13.11.2017 - 12:18 Uhr
Oberpfalz

Werner Schlenzig lässt wieder einmal seinen Bass klingen Reise zurück zum Beat

Es war eine Begegnung mit der eigenen Vergangenheit. Damals Josefshaus, Metropol und ein verrauchter Keller an der Sulzbacher Straße. Jetzt das Sudhaus der Kummert-Brauereiwirtschaft. Alles so wie früher, als Beatles und Kinks die Messlatte für Werner Schlenzig darstellten.

Werner Schlenzig hat es natürlich nicht verlernt. Meisterhaft bediente er seinen Bass bei zahlreichen Hits der Beat-Ära. Bild: hou
von Autor HOUProfil

Von Wolfgang Houschka

Es war ein großer Freundeskreis, der sich da traf. Weil die ehemaligen Fans der League 66 erfahren hatten: "Der Schlenzig kommt und rockt wieder." Konnte er das mit seinen nun doch schon 69 Jahren noch? Die Antwort gab er selbst. Nach Pfefferminztee für die Stimmbänder und in einem musikalischen Rahmen, den ihm die Band The Sound Society gab. Mit Bernd Stief oder Leo Beck, die wie Schlenzig zu den Urgesteinen einer Ära zählen, in der sich auch auf lokaler Ebene vieles bewegte.

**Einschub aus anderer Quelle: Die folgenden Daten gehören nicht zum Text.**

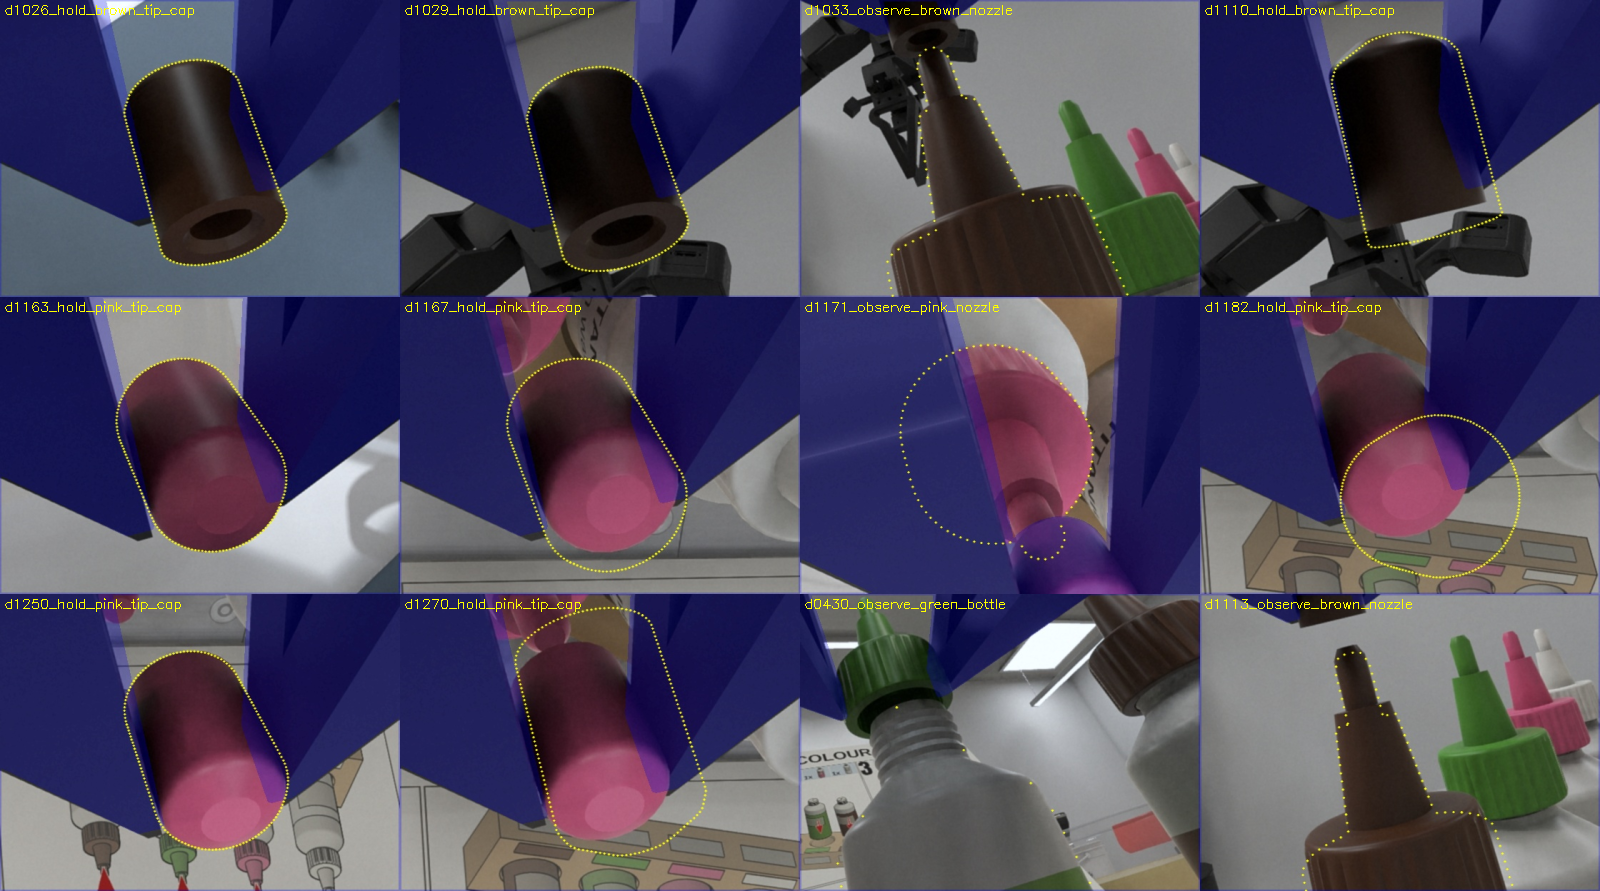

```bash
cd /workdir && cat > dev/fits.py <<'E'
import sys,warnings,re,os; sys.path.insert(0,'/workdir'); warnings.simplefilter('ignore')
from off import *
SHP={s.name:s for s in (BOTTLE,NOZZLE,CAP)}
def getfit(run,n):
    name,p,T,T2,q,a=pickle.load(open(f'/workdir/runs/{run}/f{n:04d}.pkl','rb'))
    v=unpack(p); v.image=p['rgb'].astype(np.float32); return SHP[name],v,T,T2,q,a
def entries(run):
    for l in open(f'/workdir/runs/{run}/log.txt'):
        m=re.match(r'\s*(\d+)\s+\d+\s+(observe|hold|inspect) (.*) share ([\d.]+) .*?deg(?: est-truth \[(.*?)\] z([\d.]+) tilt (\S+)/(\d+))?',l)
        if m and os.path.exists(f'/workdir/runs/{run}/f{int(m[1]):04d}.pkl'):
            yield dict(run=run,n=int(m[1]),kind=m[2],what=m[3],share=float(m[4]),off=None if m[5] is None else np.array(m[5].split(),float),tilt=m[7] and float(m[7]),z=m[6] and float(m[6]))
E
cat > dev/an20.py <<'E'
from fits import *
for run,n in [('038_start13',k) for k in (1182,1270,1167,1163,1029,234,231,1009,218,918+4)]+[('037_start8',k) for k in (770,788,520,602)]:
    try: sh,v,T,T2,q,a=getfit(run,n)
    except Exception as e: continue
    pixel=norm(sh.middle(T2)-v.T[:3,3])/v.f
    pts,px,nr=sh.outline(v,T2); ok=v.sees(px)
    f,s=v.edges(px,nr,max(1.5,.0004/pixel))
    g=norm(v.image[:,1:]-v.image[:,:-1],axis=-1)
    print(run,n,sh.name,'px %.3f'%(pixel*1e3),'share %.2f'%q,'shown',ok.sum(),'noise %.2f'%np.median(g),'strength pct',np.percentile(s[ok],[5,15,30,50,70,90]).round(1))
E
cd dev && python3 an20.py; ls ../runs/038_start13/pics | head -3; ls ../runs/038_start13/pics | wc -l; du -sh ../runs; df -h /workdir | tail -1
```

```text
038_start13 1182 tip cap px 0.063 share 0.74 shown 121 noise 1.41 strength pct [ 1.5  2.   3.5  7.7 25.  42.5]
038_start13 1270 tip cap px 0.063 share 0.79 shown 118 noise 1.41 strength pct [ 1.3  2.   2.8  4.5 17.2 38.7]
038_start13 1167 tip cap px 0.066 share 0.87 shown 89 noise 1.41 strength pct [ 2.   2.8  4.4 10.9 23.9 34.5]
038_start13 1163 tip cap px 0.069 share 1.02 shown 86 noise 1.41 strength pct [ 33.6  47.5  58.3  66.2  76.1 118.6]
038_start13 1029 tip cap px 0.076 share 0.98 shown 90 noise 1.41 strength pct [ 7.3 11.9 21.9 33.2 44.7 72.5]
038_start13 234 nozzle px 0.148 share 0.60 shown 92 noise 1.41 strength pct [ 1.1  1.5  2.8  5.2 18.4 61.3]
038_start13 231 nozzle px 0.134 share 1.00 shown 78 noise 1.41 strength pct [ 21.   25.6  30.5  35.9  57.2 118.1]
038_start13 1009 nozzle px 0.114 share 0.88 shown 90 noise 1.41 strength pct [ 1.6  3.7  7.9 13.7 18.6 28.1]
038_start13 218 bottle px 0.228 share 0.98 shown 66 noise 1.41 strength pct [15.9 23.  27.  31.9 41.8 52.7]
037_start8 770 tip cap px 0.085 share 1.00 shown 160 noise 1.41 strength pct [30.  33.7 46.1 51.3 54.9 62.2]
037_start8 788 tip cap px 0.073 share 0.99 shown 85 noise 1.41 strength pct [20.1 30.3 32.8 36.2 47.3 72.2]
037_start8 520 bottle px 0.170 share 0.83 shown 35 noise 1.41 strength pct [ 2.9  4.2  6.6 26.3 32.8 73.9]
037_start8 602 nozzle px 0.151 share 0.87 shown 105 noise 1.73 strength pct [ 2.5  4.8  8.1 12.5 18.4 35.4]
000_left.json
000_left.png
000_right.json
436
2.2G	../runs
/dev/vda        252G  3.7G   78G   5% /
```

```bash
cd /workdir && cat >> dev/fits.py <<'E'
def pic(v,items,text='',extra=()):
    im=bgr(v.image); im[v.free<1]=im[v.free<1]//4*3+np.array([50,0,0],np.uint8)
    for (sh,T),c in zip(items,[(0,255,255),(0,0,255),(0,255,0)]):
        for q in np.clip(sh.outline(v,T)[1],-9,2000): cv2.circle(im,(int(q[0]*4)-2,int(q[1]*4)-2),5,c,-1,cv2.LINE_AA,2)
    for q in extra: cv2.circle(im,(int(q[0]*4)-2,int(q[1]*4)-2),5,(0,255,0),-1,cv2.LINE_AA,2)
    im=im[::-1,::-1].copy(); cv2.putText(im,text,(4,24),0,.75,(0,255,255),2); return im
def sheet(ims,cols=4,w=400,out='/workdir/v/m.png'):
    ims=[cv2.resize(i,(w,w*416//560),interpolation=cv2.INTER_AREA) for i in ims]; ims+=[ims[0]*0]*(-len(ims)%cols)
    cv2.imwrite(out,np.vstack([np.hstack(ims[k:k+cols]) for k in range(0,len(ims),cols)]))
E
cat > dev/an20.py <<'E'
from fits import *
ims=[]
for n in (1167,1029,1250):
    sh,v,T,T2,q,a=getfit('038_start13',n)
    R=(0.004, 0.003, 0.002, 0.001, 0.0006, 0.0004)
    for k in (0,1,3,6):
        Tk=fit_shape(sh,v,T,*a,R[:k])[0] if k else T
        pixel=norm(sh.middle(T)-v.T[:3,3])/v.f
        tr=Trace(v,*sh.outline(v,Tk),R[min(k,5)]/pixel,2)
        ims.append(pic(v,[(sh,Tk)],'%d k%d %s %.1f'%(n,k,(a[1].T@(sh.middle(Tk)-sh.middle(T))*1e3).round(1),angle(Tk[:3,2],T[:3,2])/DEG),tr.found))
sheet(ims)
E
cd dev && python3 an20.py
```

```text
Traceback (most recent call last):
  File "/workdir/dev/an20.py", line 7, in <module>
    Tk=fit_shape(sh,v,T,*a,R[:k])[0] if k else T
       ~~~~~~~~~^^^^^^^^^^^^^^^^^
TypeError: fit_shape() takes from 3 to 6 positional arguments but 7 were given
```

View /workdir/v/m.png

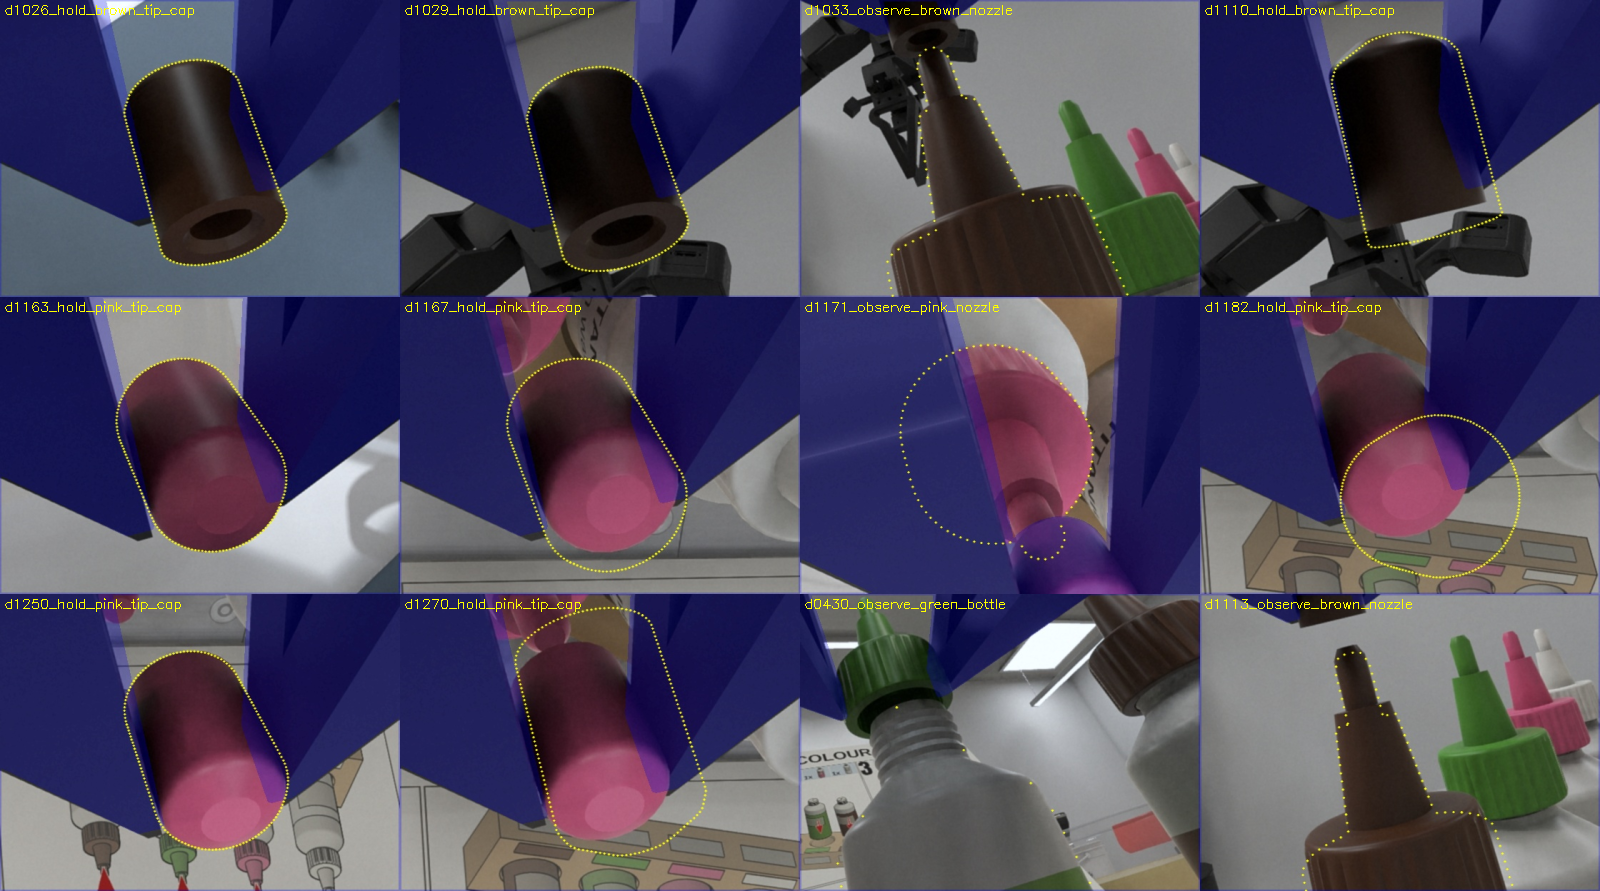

Der ganze Auftritt hatte eine Vorgeschichte. Bei der Geburtstagsfeier eines AZ-Journalisten, der schon in den 1960er Jahren über die Amberger Musikszene regelmäßig geschrieben hatte, verabredete sich Werner Schlenzig zu Proben mit den Leuten der Sound Society. Ein weiter Anfahrtsweg für ihn aus dem Raum Freiburg im Breisgau, wo er seit Jahrzehnten wohnt. Doch für ein gutes Dutzend Songs reichte es.

So wurde dann dieser Abend im Kummert-Sudhaus zu einem außergewöhnlichen Erlebnis für alle, die gekommen waren. Rock'n'Roll, der die Zeit standhaft gleich einem Zinnsoldaten überdauert hat. Alte Nummern wie "You've got to hide your love away" von den Beatles und John Lennons "Instant Karma" in der Fassung von Carl Carlton, dem Maffay-Gitarristen.

Dazu "Rattlesnake Shake" von Peter Green und Bob Dylans "I watch the River flow". Schwierige Nummern großteils. Für Werner Schlenzig aber auch nach so vielen Jahren kein größeres Problem. Es gab natürlich auch noch eine ganze Sammlung der Smash-Hits von gestern. Das "Back in the USSR" von den Fab Four, die Jimi-Hendrix-Suche nach einem gewissen Joe, der seine Frau niedergeschossen hat und den Beatles-Evergreen"Cry for a Shadow". Schlenzig beteiligte sich mit seinem Bass. Einziger Unterschied zu damals: Es ist nicht mehr jenes Hoefner-Instrument, das er wie seinerzeit Sir Paul McCartney benutzt. Aber irgendwie ähnelt er dem Mann aus Liverpool noch immer.

Schwierig womöglich zu verstehen für manche, die heutzutage musikalisch eingeordnet sind zwischen Andreas Gabalier, Helene Fischer und Andrea Berg. Doch andererseits: Sie hatten nicht das Glück, mit dabei sein zu können, als die Musik auch in Amberg eine völlige Neuorientierung bekam. Denn seinerzeit war wirklich etwas los in der lokalen Szene.

Selbst wenn die Jacke auch Tage später noch ausgelüftet werden musste vom Mief in den Kellern und das städtische Jugendamt gnadenlos einschritt, weil Verstöße gegen Moral und Sittlichkeit zu befürchten waren.